The history of the Jews in Europe spans a period of over two thousand years. Jews, a Semitic people descending from the Judeans of Judea in the Southern Levant, began migrating to Europe just before the rise of the Roman Empire (27 BCE), although Alexandrian Jews had already migrated to Rome, and some Gentiles had undergone Judaization on a few occasions. A notable early event in the history of the Jews in the Roman Empire was the 63 BCE siege of Jerusalem, where Pompey had interfered in the Hasmonean civil war.

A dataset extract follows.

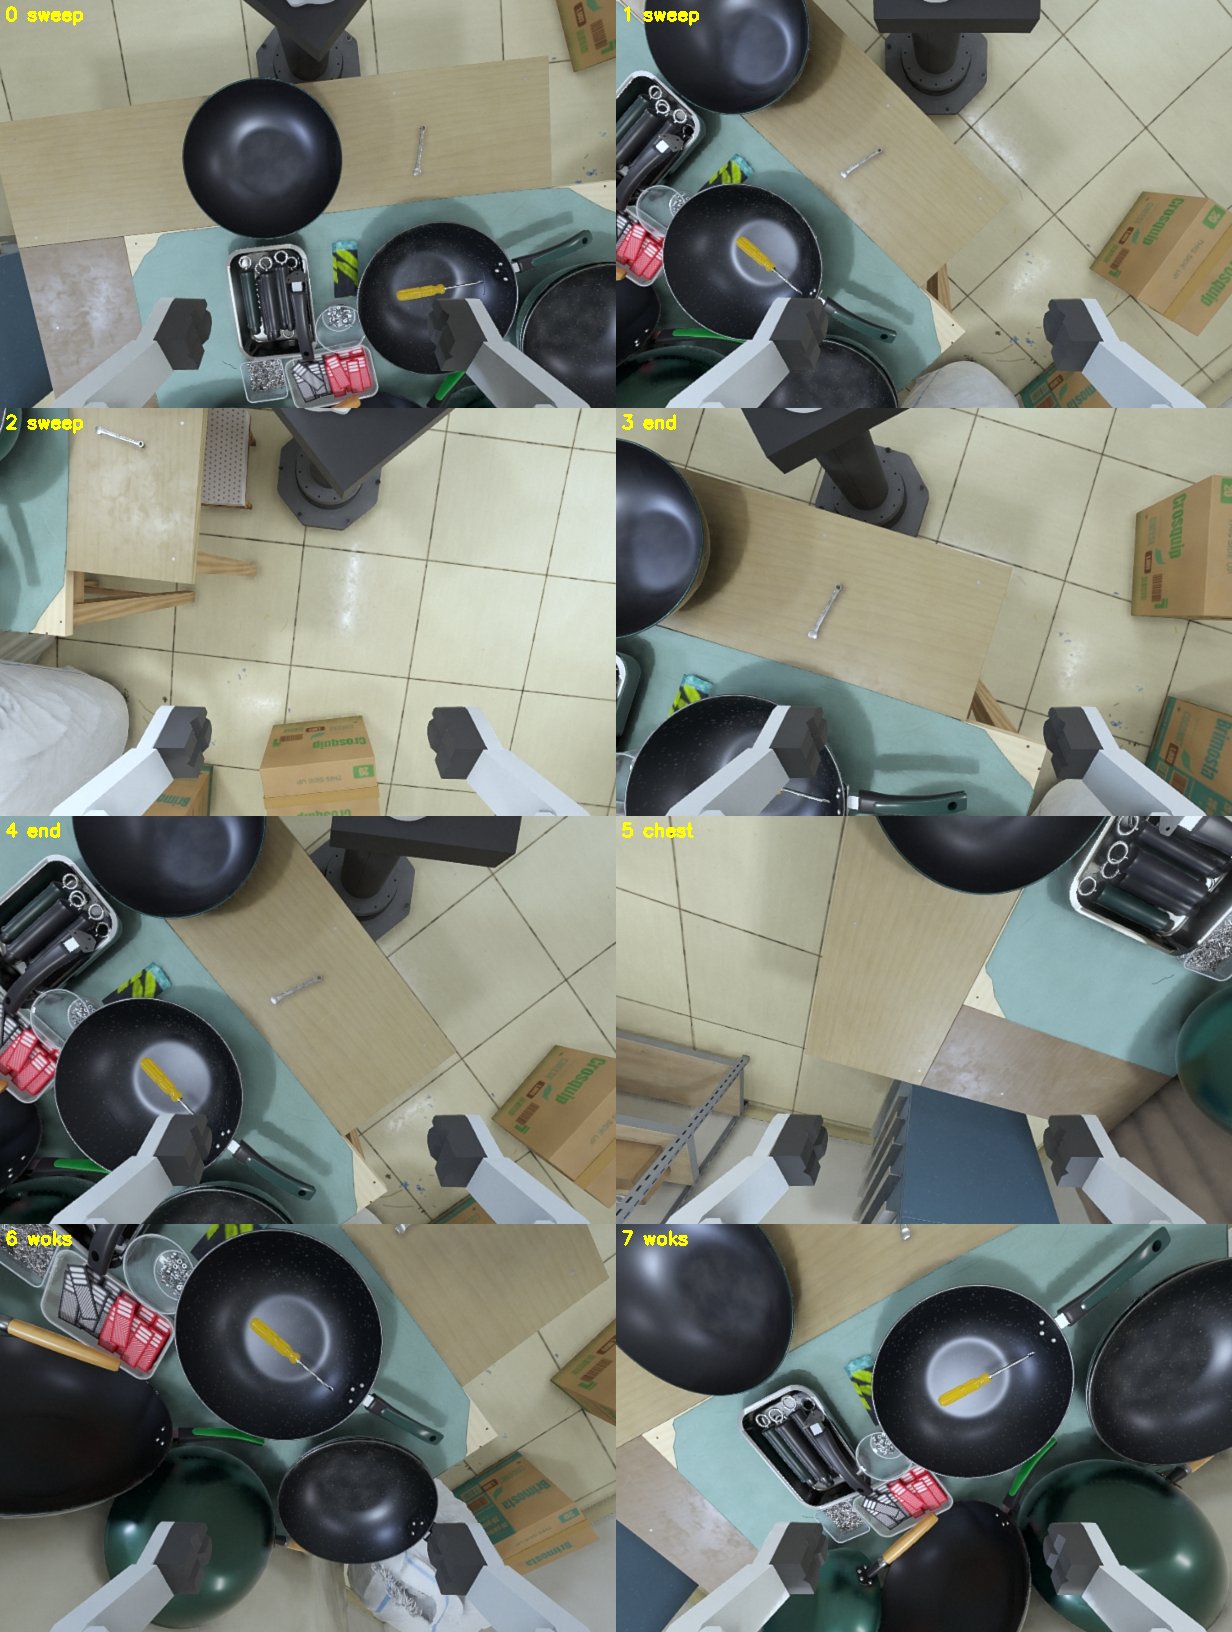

Jews have had a significant presence in European cities and countries since the fall of the Roman Empire, including Italy, Spain, Portugal, France, the Netherlands, Germany, Poland, and Russia. In Spain and Portugal in the late fifteenth century, the monarchies forced Jews to either convert to Christianity or leave and they established offices of the Inquisition to enforce Catholic orthodoxy of converted Jews. These actions shattered Jewish life in Iberia and saw mass migration of Sephardic Jews to escape religious persecution. Many resettled in the Netherlands and re-judaized, starting in the late sixteenth and early seventeenth centuries. In the religiously tolerant, Protestant Dutch Republic Amsterdam prospered economically and as a center of Jewish cultural life, the "Dutch Jerusalem". Ashkenazi Jews lived in communities under continuous rabbinic authority. In Europe Jewish communities were largely self-governing autonomous under Christian rulers, usually with restrictions on residence and economic activities. In Poland, from 1264 (from 1569 also in Lithuania as part of the Polish–Lithuanian Commonwealth), under the Statute of Kalisz until the partitions of the Polish–Lithuanian Commonwealth in 1795, Jews were guaranteed legal rights and privileges. The law in Poland after 1264 (in the Polish–Lithuanian Commonwealth in consequence) toward Jews was one of the most inclusive in Europe. The French Revolution removed legal restrictions on Jews, making them full citizens. Napoleon implemented Jewish emancipation as his armies conquered much of Europe. Emancipation often brought more opportunities for Jews and many integrated into larger European society and became more secular rather than remaining in cohesive Jewish communities.